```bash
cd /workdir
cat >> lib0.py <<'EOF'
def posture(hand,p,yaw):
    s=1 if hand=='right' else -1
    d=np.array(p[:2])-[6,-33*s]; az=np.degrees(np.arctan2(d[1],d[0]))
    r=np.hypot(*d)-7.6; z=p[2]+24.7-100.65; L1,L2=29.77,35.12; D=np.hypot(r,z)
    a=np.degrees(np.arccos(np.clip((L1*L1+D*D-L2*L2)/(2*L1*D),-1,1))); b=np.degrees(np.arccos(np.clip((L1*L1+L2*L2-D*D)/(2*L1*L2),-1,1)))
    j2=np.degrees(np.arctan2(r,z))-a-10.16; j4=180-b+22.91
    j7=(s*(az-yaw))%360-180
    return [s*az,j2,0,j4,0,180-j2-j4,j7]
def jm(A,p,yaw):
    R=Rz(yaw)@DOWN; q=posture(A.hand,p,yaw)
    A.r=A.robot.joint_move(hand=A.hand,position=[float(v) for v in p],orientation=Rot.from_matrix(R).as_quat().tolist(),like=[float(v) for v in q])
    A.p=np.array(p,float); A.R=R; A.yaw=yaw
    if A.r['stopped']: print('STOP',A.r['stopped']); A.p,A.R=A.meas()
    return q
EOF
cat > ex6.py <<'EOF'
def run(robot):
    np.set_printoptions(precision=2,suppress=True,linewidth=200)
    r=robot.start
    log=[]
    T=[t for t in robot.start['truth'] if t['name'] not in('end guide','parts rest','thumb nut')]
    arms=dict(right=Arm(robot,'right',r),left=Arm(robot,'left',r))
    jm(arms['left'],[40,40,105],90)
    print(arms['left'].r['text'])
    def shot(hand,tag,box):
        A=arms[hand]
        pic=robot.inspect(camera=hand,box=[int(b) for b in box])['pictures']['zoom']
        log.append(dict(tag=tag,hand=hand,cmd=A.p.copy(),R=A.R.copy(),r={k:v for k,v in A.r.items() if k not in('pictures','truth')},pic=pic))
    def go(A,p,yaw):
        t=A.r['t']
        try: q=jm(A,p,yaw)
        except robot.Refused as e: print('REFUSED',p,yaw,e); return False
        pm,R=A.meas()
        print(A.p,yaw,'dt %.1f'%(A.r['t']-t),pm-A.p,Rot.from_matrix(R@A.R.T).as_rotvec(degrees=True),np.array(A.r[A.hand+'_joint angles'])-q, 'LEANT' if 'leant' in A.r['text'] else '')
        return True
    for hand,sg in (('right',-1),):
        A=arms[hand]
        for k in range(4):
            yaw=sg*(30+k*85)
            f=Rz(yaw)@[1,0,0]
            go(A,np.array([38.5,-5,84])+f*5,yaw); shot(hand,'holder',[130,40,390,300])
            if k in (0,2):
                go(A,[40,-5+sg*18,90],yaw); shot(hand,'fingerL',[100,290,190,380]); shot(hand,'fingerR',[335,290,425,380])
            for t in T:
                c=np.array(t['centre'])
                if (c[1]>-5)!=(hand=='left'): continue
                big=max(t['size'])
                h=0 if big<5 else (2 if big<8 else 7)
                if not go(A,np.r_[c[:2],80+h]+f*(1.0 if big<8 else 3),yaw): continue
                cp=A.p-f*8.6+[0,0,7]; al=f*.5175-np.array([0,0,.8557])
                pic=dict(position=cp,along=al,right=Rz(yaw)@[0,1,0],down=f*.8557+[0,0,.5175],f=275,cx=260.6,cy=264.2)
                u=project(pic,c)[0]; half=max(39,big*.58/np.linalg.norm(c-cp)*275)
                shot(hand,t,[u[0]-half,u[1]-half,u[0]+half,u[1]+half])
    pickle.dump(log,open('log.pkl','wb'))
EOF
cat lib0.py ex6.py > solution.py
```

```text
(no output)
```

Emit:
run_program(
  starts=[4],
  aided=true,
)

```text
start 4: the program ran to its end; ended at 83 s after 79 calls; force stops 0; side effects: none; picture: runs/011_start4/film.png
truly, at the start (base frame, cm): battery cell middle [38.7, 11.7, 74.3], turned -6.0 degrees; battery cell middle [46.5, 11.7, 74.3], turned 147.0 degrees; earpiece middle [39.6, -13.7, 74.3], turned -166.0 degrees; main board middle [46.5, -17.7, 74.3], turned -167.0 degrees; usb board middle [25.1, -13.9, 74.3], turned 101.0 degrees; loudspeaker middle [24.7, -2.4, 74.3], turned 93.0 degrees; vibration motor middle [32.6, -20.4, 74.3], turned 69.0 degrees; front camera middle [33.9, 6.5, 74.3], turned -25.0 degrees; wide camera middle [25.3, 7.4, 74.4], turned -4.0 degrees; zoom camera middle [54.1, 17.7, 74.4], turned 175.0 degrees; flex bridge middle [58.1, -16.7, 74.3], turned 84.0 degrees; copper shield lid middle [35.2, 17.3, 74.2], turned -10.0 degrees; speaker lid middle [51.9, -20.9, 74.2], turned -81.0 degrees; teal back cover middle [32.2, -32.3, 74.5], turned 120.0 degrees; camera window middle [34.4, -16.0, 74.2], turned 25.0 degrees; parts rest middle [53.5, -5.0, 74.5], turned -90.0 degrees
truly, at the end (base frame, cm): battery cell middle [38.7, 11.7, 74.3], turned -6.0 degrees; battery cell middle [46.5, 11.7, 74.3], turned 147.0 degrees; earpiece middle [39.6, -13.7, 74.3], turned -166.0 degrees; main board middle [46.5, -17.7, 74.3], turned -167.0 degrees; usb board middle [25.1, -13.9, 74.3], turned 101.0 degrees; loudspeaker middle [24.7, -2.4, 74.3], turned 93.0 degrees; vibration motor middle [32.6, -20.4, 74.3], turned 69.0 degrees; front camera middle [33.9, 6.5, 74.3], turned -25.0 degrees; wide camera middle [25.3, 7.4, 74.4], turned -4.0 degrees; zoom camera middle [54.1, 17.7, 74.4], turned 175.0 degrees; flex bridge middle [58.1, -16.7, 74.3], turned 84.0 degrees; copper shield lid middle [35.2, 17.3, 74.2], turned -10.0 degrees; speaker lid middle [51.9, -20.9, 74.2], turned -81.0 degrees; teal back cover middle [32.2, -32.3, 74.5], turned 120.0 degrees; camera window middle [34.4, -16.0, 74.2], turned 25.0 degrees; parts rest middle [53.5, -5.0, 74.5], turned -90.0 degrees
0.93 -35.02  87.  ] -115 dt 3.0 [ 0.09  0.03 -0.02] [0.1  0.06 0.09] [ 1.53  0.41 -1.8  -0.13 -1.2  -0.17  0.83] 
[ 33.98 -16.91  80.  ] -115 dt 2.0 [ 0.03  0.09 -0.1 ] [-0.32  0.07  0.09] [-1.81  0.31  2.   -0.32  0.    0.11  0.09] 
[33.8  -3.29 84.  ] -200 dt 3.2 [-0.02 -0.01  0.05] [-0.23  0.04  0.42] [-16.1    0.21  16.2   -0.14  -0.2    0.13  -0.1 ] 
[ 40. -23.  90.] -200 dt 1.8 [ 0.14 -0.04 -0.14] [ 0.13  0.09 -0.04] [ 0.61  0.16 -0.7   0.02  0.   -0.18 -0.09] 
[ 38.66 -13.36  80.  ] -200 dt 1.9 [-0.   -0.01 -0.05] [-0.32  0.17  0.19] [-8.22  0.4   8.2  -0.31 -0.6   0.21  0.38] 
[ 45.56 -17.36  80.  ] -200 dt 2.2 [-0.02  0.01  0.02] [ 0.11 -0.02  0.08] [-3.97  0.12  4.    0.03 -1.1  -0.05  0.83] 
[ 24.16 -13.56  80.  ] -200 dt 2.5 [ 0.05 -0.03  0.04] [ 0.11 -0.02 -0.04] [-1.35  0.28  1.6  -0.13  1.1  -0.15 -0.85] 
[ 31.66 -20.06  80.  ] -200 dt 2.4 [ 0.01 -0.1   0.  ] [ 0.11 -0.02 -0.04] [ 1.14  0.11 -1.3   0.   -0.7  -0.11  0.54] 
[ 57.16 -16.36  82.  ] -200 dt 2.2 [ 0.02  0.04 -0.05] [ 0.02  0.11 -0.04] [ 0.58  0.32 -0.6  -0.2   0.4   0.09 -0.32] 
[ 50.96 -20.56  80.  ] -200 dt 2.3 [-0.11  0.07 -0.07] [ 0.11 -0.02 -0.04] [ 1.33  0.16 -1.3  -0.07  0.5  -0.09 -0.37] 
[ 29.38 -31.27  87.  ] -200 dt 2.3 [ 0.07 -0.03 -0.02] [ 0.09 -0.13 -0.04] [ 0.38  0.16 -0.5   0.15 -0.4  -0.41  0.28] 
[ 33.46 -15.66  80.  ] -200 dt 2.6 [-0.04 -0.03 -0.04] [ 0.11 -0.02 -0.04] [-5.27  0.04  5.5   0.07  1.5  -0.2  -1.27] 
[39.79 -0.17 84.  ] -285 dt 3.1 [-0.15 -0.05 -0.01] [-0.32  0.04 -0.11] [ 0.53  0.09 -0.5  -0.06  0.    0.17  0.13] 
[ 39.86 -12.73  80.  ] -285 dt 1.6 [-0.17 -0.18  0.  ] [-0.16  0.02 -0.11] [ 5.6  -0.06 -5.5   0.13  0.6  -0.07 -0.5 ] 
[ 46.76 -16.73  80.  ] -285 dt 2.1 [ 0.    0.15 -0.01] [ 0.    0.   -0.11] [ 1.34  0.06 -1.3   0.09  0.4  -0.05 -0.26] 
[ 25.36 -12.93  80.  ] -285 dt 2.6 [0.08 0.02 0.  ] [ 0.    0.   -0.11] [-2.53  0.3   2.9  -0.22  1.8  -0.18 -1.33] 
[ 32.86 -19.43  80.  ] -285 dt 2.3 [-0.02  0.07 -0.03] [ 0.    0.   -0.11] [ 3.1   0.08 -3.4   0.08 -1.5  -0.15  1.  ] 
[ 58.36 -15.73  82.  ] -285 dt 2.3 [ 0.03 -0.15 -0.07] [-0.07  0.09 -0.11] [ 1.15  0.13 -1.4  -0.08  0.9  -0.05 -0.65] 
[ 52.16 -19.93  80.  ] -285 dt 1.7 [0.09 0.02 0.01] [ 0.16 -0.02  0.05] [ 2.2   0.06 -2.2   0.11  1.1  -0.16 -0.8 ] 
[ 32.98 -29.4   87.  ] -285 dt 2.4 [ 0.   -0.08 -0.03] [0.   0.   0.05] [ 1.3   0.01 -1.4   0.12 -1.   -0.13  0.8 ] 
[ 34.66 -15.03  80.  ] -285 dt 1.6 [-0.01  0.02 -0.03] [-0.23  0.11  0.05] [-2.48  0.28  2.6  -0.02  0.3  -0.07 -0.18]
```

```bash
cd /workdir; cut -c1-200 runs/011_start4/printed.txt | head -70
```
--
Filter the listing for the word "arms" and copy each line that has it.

    arms=dict(right=Arm(robot,'right',r),left=Arm(robot,'left',r))
    jm(arms['left'],[40,40,105],90)
    print(arms['left'].r['text'])
        A=arms[hand]
        A=arms[hand]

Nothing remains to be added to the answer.